Moreover, economic development is driving down birth rates without the need for drastic population control measures. It is now well documented that as countries get richer and people escape poverty, they tend to opt for smaller families. This phenomenon is called the fertility transition.
In 1979, the year the one-child policy began, China’s birth rate has been just under three children per woman. China’s economy has grown dramatically since it adopted policies of greater economic freedom in 1978, and as the country has grown wealthier, its fertility rate has fallen. The decline was fully in line with trends in neighboring countries that have also experienced rapid economic growth and do not coercively limit family sizes.
In India, where liberalization Economic reforms started only in 1992, much later than in Chinathe birth rate has also fallen, although less dramatically. This change happened as India got richer, but not as much as China. As with China, India’s declining birth rate is in line with trends seen in neighboring countries, most of which have seen even steeper declines as their economies have grown.
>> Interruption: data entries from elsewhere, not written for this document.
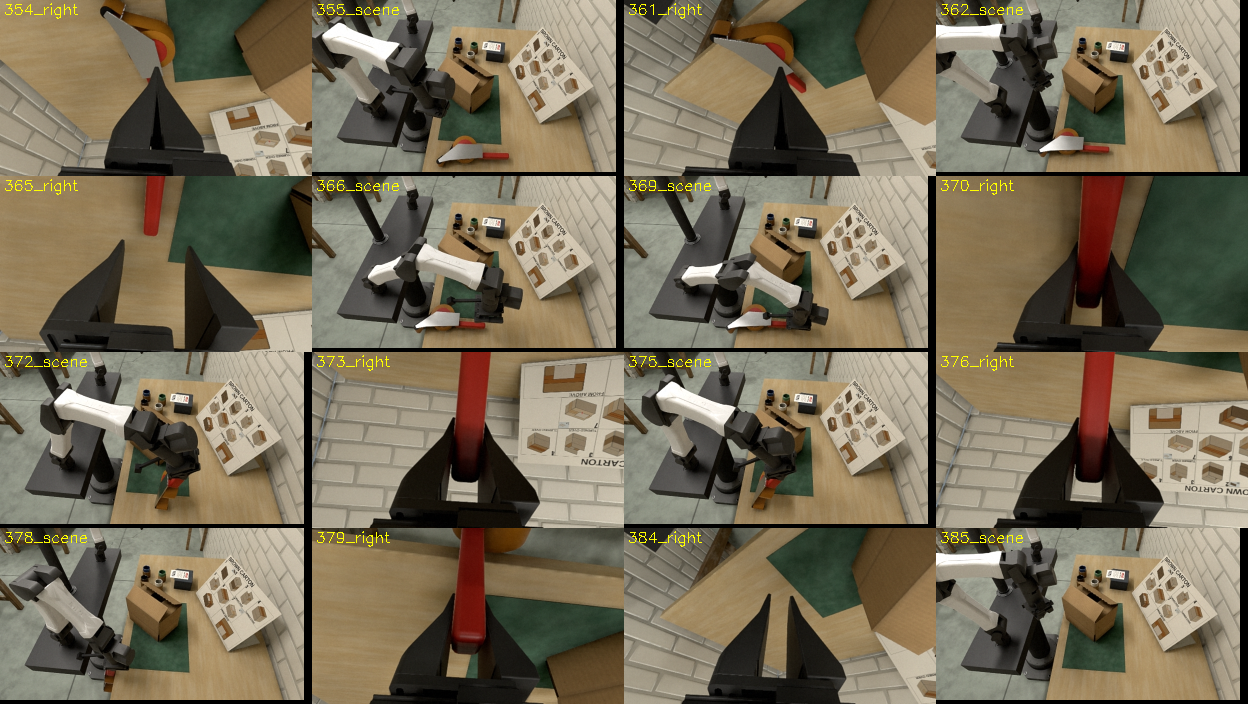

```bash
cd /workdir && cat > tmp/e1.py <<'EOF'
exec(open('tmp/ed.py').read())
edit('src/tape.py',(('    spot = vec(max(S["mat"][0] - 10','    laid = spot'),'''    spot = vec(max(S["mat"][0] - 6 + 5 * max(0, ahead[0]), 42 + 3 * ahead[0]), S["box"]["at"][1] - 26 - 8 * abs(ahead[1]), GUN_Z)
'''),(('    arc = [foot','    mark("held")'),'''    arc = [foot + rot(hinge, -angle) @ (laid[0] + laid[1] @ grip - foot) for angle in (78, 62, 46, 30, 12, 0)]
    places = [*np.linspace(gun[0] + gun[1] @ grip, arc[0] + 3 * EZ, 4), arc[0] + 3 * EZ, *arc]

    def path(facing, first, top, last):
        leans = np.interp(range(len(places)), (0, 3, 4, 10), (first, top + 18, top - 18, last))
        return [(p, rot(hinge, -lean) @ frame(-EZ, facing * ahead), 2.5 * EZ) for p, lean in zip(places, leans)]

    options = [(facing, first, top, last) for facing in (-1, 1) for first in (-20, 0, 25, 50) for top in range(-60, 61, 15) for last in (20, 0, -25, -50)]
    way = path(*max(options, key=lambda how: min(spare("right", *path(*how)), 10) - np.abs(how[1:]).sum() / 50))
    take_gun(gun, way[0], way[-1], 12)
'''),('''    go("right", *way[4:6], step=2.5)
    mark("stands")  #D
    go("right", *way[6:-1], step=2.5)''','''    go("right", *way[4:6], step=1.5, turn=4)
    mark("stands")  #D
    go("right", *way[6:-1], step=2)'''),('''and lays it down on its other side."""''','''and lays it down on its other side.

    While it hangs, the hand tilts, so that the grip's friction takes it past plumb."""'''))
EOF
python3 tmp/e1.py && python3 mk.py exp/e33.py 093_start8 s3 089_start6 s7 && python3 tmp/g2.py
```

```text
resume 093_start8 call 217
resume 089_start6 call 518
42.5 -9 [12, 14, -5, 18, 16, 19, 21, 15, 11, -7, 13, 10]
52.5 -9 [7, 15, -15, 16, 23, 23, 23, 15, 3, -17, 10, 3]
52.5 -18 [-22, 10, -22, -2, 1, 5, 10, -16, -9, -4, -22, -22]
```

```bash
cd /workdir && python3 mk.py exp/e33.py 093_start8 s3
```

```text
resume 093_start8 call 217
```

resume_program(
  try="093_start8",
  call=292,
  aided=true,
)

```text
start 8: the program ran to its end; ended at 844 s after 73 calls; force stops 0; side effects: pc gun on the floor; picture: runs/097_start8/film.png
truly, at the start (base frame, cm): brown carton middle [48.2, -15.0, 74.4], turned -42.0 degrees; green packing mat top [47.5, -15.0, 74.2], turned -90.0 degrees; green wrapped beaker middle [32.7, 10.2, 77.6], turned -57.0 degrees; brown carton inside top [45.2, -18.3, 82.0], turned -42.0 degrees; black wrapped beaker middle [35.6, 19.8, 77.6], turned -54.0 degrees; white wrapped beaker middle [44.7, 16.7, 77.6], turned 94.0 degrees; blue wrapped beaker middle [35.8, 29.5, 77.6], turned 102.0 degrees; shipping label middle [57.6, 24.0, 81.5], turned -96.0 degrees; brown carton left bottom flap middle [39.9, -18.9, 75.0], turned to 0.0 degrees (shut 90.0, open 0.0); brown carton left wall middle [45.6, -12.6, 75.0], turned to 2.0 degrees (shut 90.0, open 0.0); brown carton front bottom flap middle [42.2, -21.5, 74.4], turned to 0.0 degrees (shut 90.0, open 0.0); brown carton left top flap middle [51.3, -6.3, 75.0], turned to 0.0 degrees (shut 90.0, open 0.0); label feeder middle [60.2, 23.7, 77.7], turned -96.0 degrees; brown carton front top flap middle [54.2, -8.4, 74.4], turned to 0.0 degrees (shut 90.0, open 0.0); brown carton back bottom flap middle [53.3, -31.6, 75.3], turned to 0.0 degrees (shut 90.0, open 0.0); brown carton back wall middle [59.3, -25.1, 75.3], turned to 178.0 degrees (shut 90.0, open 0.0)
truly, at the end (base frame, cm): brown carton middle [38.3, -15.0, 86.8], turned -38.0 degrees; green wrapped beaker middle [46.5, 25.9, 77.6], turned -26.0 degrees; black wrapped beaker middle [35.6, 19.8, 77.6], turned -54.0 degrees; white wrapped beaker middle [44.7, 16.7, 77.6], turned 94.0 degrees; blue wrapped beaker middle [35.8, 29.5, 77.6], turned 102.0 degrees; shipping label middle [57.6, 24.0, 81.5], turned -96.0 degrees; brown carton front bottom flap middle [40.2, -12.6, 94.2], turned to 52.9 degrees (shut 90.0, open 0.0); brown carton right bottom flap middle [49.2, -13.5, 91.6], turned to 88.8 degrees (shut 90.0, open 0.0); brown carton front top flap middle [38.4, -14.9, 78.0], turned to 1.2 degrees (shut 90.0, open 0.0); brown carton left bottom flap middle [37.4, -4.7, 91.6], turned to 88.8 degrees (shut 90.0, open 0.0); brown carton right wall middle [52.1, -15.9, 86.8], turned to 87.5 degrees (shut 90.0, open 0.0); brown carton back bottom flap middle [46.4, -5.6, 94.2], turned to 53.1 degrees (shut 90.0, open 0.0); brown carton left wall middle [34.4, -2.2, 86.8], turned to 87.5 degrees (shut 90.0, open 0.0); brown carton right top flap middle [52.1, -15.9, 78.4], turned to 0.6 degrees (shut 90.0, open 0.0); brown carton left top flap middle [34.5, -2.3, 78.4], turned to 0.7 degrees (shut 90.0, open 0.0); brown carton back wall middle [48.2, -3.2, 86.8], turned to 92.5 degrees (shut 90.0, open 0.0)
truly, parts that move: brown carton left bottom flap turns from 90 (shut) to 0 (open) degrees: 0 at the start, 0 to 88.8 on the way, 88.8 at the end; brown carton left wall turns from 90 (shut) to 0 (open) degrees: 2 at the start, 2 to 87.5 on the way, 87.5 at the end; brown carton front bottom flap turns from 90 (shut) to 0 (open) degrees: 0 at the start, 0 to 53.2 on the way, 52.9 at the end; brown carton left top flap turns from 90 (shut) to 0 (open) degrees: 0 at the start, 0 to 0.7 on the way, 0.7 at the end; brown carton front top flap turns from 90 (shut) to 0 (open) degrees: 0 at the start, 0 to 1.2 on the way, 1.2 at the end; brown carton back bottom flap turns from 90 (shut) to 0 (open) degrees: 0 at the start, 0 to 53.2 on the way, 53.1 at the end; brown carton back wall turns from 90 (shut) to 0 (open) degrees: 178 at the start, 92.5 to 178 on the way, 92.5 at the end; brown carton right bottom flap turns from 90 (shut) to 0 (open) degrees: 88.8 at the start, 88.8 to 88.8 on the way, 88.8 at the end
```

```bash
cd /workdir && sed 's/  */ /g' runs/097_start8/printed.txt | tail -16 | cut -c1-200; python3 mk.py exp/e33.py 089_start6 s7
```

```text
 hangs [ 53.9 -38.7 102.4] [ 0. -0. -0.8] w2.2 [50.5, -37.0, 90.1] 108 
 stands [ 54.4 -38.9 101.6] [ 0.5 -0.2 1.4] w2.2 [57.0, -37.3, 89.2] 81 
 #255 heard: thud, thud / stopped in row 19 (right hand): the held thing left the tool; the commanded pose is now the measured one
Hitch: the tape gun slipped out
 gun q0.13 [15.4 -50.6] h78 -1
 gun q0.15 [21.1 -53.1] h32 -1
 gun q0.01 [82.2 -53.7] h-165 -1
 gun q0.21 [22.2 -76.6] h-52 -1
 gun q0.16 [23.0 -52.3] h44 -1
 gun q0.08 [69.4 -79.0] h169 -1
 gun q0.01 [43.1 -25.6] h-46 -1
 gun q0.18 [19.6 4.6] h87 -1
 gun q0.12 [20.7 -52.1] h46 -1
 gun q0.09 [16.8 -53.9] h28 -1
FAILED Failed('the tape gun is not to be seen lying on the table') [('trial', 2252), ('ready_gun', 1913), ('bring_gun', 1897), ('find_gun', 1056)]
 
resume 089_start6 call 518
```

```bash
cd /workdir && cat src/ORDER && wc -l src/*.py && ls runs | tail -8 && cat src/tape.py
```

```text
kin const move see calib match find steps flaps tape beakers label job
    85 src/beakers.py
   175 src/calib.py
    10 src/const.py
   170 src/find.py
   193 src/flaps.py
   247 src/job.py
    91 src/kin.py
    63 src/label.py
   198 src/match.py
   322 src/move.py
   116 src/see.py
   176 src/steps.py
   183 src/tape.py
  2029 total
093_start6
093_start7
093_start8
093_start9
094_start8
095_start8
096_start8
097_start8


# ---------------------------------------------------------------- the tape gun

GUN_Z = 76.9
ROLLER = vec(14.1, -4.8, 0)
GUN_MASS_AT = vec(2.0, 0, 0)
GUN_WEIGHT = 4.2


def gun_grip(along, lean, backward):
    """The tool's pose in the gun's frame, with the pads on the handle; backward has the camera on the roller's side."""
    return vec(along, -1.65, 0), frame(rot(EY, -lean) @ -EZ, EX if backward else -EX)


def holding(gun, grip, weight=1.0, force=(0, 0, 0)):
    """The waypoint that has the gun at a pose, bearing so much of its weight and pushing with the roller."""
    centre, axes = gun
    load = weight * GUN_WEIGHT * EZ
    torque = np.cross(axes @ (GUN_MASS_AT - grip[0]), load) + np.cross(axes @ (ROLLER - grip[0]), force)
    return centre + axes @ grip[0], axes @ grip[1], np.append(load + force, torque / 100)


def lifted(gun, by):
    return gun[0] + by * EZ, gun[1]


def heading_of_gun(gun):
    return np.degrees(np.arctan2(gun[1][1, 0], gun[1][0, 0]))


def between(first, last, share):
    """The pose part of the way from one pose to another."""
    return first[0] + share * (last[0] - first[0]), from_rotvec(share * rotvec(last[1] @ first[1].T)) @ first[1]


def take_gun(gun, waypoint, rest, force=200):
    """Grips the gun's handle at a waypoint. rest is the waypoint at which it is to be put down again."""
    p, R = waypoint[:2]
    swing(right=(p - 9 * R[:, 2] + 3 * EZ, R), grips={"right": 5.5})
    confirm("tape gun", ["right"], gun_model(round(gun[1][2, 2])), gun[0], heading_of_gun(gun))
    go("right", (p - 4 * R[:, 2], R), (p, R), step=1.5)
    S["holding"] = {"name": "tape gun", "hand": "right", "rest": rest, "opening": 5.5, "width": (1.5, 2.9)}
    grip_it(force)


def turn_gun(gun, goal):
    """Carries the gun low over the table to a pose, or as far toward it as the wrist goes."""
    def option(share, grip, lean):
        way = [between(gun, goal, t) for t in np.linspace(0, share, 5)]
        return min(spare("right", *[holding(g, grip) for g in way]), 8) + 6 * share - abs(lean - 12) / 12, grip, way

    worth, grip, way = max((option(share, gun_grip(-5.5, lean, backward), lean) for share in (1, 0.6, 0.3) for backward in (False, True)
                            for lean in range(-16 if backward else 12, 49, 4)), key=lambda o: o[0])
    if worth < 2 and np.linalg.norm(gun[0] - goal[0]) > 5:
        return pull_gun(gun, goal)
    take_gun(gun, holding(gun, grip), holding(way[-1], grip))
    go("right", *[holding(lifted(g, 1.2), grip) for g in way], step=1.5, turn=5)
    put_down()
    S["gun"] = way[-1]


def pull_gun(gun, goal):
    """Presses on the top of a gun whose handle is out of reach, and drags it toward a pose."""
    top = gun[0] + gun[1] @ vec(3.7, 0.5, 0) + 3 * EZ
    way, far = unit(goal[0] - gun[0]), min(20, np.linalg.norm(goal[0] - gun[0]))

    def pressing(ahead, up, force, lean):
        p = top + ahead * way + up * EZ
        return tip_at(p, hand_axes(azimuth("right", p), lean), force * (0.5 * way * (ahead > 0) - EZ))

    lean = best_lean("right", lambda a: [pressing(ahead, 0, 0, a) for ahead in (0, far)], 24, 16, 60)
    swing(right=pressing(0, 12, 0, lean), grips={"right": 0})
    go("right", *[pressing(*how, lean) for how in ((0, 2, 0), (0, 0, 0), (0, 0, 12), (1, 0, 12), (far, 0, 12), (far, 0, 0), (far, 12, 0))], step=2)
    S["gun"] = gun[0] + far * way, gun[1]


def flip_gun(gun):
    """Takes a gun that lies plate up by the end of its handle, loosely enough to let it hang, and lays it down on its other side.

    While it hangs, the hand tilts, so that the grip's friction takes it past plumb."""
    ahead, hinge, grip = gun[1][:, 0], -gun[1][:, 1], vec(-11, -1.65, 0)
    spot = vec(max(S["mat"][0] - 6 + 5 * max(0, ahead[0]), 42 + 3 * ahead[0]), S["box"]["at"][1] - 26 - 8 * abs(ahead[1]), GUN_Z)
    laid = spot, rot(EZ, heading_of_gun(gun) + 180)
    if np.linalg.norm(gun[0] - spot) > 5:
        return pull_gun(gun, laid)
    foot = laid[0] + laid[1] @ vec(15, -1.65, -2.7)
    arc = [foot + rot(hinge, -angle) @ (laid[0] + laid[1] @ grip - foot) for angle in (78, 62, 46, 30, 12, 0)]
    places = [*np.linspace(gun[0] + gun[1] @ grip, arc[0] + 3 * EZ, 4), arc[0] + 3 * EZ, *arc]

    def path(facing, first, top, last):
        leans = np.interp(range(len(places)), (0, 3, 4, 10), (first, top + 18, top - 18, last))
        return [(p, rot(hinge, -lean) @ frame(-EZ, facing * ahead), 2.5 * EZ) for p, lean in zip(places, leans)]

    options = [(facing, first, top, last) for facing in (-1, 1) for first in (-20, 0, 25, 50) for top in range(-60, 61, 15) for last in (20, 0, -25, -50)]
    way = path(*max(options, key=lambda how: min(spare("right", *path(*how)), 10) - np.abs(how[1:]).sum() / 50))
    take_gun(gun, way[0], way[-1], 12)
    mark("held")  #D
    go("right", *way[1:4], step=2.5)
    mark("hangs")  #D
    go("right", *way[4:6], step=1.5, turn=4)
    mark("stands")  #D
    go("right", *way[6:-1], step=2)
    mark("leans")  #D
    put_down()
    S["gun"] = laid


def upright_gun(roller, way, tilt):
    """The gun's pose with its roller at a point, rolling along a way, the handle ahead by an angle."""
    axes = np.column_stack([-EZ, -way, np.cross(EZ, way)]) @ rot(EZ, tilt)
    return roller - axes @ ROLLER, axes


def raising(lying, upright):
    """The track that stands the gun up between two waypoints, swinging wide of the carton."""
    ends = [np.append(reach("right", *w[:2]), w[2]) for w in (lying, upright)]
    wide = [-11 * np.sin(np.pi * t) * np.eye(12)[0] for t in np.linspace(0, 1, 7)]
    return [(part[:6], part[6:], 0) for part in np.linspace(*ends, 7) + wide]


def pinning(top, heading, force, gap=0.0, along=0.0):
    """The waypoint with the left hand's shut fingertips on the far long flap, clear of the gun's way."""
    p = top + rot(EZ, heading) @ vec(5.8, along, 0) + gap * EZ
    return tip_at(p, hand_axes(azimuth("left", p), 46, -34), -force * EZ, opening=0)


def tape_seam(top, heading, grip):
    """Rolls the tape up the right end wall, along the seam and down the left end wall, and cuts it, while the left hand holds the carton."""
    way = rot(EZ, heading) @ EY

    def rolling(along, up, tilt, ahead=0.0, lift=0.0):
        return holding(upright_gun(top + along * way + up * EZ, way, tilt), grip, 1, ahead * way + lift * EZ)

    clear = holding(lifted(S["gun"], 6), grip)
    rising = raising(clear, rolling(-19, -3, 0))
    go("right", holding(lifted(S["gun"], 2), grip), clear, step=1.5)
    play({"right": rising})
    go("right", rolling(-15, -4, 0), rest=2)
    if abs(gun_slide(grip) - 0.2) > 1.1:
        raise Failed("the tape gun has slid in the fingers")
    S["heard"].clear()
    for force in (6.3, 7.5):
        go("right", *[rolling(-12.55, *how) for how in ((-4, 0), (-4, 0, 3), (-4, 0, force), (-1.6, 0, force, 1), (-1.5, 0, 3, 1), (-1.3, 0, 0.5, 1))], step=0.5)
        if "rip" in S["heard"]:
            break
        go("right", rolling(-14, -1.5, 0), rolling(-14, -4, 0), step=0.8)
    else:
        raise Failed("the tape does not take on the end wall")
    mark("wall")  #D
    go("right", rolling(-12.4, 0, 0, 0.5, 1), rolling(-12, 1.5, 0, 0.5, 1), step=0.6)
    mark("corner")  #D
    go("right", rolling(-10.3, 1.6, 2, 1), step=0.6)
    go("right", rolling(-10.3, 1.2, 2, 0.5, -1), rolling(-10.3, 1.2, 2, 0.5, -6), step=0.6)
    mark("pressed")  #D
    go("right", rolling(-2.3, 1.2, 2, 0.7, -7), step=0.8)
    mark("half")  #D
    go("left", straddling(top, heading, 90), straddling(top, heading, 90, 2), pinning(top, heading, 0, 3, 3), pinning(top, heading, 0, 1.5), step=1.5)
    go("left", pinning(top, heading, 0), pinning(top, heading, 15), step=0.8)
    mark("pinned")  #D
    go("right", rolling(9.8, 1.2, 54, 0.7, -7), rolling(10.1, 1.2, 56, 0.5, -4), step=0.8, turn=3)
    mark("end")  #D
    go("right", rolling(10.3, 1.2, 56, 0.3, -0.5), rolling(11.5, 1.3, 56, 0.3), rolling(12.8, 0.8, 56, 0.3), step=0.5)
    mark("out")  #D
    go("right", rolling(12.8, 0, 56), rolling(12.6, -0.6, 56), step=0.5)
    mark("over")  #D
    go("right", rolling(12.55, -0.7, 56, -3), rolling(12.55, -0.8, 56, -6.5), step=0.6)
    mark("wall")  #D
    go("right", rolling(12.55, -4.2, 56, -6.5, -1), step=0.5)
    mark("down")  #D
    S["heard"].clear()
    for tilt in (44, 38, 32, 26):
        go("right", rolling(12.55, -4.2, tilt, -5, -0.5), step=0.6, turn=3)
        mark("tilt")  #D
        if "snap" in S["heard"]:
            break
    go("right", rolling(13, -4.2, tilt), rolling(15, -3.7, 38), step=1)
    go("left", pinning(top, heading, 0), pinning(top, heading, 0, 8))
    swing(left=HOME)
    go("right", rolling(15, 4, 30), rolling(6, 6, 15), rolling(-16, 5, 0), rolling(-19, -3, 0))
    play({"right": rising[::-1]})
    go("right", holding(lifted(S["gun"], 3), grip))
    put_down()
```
In fact, among India’s neighbors, only Pakistan and war-torn Afghanistan have higher birth rates, although their birth rates are also falling.
Overpopulation hysteria is just as baseless a reason for forcibly limiting reproduction as ethnic or religious bigotry and the pseudoscience of eugenics. Whether motivated by a desire to prevent marginalized people from having children or to reduce the population, coercive population control remains abhorrent.
Chelsea Follett is a policy analyst at the Cato Institute’s Center for Global Liberty and Prosperity and editor of HumanProgress.org.